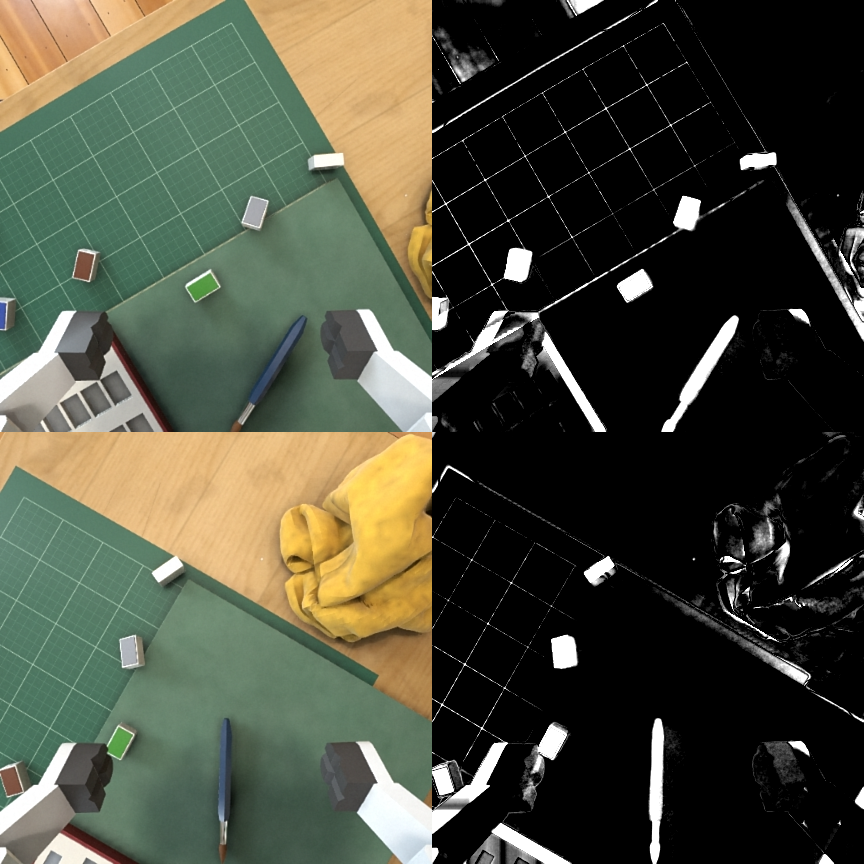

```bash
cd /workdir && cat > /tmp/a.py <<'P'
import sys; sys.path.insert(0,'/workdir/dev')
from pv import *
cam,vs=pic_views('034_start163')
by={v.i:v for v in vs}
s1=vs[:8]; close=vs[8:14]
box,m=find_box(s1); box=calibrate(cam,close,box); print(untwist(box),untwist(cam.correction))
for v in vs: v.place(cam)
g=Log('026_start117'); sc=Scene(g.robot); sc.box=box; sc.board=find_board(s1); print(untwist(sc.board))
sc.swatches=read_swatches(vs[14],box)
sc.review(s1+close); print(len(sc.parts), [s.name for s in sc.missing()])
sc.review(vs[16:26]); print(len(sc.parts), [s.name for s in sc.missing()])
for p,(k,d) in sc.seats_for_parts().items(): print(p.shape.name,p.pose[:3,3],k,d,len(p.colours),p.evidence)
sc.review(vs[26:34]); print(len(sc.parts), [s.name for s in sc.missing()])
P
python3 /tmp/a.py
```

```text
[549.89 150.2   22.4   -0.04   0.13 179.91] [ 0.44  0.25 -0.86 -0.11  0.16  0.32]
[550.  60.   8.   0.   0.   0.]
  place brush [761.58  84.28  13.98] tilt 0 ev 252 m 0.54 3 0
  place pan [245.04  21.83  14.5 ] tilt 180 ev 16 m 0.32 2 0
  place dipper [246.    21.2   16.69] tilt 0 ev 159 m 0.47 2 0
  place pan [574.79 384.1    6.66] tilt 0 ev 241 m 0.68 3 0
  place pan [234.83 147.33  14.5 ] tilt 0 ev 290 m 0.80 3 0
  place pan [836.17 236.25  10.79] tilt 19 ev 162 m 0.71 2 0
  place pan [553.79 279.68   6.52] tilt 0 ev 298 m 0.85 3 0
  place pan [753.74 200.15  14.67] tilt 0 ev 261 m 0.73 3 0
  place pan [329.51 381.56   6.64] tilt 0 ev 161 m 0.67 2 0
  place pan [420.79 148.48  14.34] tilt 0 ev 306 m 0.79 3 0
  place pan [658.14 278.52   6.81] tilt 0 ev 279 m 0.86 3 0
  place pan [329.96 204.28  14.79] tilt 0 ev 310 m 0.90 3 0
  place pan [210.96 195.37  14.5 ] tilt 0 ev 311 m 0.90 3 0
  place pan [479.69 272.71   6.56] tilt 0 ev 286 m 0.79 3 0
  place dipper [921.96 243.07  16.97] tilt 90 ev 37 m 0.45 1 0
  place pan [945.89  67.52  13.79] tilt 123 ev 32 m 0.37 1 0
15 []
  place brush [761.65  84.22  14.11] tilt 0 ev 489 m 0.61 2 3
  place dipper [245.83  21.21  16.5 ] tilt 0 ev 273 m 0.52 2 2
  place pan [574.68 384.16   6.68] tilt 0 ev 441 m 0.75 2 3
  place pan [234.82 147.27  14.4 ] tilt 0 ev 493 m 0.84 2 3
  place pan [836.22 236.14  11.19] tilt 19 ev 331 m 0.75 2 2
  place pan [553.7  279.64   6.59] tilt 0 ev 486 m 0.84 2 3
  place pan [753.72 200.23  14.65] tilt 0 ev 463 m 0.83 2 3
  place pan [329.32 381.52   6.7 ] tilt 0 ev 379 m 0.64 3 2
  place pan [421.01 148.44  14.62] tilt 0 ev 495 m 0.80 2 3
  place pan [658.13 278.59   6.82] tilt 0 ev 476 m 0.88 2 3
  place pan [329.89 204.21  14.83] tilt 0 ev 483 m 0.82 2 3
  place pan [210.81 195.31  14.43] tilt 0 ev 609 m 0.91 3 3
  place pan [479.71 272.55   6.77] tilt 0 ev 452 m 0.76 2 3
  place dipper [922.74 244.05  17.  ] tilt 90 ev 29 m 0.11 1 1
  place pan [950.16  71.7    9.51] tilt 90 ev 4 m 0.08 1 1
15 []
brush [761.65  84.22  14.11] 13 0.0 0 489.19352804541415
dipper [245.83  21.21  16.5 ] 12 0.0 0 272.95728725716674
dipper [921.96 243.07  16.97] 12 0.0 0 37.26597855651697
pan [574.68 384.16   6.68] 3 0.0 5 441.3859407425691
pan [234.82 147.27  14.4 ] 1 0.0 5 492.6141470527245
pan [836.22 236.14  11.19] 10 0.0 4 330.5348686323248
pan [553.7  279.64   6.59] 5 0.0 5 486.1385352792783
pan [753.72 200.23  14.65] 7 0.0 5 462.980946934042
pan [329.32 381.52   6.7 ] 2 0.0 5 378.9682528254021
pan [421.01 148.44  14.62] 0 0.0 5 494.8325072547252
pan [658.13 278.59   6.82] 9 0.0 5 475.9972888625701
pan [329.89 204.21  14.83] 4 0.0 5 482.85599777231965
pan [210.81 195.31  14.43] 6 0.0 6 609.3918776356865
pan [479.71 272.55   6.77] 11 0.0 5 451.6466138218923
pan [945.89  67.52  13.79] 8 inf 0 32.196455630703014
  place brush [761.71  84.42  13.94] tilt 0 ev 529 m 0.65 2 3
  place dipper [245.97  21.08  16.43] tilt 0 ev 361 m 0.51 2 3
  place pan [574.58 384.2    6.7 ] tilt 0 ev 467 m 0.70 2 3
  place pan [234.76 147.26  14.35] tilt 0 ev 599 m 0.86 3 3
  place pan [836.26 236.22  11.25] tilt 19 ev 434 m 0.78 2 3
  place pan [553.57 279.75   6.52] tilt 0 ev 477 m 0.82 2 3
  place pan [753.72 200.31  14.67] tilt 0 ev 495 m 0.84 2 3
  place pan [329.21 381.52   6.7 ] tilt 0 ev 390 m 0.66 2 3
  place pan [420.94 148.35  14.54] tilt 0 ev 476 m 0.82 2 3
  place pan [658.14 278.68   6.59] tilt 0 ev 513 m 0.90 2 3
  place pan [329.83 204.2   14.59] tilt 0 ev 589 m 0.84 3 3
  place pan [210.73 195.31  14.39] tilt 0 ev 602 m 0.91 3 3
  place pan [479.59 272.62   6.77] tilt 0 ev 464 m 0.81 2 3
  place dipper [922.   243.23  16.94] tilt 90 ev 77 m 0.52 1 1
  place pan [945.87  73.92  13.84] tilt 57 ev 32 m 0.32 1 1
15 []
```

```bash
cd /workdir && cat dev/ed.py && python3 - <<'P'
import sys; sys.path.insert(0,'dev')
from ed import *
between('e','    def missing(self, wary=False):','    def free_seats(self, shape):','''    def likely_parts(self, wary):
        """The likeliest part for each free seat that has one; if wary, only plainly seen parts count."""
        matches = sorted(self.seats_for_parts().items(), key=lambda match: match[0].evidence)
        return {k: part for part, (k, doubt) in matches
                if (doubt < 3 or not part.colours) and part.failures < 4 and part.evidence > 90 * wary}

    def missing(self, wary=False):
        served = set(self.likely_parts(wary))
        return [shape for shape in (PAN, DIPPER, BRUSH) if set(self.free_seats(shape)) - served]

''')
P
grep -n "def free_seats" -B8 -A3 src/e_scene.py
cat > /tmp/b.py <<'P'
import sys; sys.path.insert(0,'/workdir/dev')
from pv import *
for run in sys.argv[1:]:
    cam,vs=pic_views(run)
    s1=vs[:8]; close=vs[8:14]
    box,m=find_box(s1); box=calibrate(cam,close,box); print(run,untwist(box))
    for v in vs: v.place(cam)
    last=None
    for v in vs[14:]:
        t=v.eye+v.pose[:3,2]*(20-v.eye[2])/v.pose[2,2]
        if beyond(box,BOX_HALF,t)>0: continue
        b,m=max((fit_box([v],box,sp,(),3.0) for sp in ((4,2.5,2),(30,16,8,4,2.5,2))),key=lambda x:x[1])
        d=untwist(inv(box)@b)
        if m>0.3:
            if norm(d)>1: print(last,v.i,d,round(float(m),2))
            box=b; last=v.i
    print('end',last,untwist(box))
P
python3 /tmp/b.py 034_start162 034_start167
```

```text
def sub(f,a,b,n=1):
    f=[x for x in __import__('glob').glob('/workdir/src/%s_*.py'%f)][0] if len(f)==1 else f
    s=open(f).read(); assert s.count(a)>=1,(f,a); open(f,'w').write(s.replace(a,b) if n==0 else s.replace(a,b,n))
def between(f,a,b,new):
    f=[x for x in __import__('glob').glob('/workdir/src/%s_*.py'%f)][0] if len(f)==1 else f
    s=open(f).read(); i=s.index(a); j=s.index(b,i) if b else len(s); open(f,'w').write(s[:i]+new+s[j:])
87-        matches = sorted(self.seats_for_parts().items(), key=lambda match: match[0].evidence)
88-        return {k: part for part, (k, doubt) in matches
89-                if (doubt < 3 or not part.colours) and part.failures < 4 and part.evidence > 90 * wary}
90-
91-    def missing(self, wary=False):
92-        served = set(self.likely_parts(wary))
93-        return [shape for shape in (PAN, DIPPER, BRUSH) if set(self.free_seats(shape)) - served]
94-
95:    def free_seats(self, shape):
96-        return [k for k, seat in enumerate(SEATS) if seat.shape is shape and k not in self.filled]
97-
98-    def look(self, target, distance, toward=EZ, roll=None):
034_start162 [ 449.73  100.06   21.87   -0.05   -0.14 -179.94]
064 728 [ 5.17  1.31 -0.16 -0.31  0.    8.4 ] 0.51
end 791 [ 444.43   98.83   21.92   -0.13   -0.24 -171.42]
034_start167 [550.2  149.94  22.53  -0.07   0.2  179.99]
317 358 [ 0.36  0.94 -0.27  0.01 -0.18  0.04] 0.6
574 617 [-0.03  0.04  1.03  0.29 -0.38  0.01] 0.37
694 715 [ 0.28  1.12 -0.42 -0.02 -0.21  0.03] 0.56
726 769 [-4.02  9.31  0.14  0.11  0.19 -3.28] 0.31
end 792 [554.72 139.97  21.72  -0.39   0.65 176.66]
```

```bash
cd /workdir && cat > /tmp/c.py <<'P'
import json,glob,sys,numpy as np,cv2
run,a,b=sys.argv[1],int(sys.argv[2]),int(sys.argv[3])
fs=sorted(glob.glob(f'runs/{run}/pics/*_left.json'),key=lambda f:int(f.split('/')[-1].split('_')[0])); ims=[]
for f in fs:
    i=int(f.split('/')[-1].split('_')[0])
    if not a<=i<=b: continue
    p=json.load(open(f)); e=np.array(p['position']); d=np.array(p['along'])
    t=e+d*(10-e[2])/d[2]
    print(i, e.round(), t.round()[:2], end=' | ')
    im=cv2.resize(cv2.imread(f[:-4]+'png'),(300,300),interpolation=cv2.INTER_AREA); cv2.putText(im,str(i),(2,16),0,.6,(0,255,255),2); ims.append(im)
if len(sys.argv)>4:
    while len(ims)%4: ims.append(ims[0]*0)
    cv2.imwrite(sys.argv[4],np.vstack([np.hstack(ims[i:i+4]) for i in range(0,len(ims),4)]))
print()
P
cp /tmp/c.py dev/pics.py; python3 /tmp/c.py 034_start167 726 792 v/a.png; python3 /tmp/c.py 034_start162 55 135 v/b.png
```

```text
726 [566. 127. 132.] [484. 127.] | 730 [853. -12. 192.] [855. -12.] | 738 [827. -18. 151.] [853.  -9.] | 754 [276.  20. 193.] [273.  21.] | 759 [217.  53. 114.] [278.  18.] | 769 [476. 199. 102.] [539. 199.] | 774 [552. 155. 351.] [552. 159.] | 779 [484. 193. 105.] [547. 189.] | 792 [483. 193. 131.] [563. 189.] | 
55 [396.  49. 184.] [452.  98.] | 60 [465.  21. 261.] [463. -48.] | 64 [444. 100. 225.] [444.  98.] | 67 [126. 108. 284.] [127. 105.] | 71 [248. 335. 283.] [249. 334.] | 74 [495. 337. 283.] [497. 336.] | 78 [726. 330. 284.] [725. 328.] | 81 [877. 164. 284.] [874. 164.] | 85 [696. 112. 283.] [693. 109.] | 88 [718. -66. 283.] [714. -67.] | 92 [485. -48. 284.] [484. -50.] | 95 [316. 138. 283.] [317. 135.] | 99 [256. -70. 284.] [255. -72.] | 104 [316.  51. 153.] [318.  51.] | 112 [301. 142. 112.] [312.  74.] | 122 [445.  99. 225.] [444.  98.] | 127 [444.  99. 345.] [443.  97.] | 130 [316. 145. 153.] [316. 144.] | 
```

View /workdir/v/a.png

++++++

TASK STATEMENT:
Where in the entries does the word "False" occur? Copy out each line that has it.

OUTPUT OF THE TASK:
between('e','    def missing(self, wary=False):','    def free_seats(self, shape):','''    def likely_parts(self, wary):
    def missing(self, wary=False):
91-    def missing(self, wary=False):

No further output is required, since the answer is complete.